S&P's non review of credit rating means SA remains on BB-rating with stable outlook

Ratings agency S&P did not release a review of South Africa’s credit rating citing unchanged factors since its last review earlier this year. Stock photo.
Ratings agency S&P did not release a review of South Africa’s credit rating citing unchanged factors since its last review earlier this year. Stock photo.

Ratings agency S&P did not release a review of South Africa's credit rating citing unchanged factors since its last review earlier this year.

The move was in line with most analyst expectations and means South Africa remains on its BB-rating with a stable outlook.

In a note early on Saturday, the agency said, ‘In instances in which our review determines that the key rating factors are unchanged, we do not generally release a public report’.

An improved economic performance largely on the back of higher commodity prices, which helped boost mining sector profits and tax revenues, were among the reasons S&P affirmed the country’s rating in May this year.

It however also warned that structural constraints and the weak pace of economic reforms would continue to constrain medium-term economic growth, and this would in-turn limit the government's ability to contain the debt-to-GDP ratio – a key measure in a country’s ability to pay off its debt.
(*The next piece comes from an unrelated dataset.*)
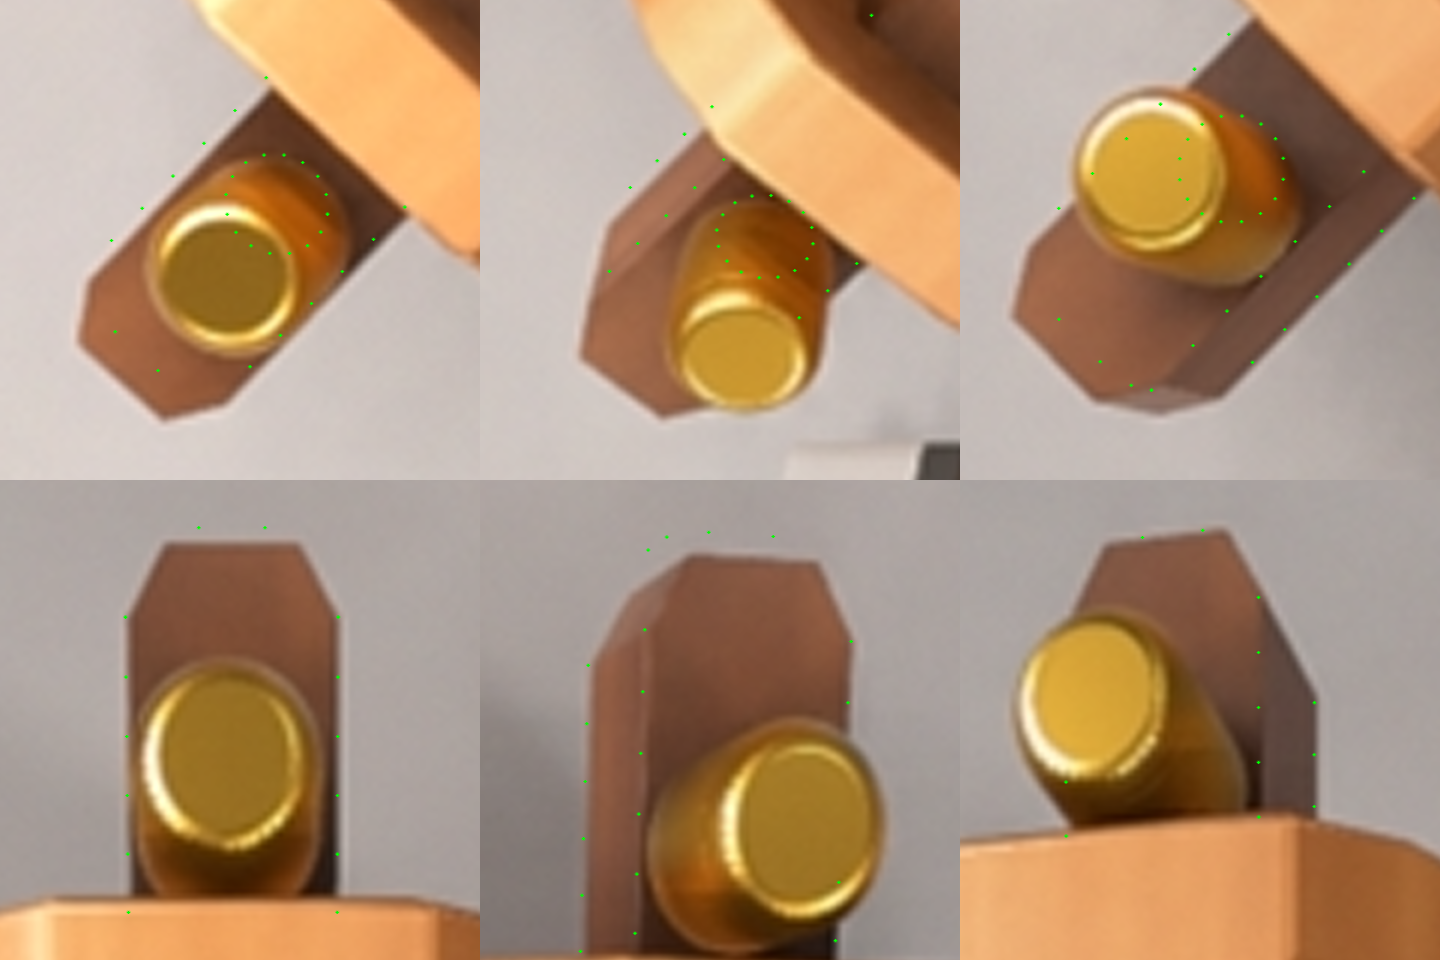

Isaah Mhlanga, chief economist at Alexander Forbes says what also helped South Africa in staving off a further downgrade was the revision of national accounts with the size of the economy now 11% larger than estimates in 2020.

This he adds, would have resulted in a general improvement in fiscal ratios such as the debt and the budget balance relative to the size of the economy.

Annabel Bishop chief economist at Investec said in a note that the medium-term budget was sufficient to avoid further credit rating downgrades immediately.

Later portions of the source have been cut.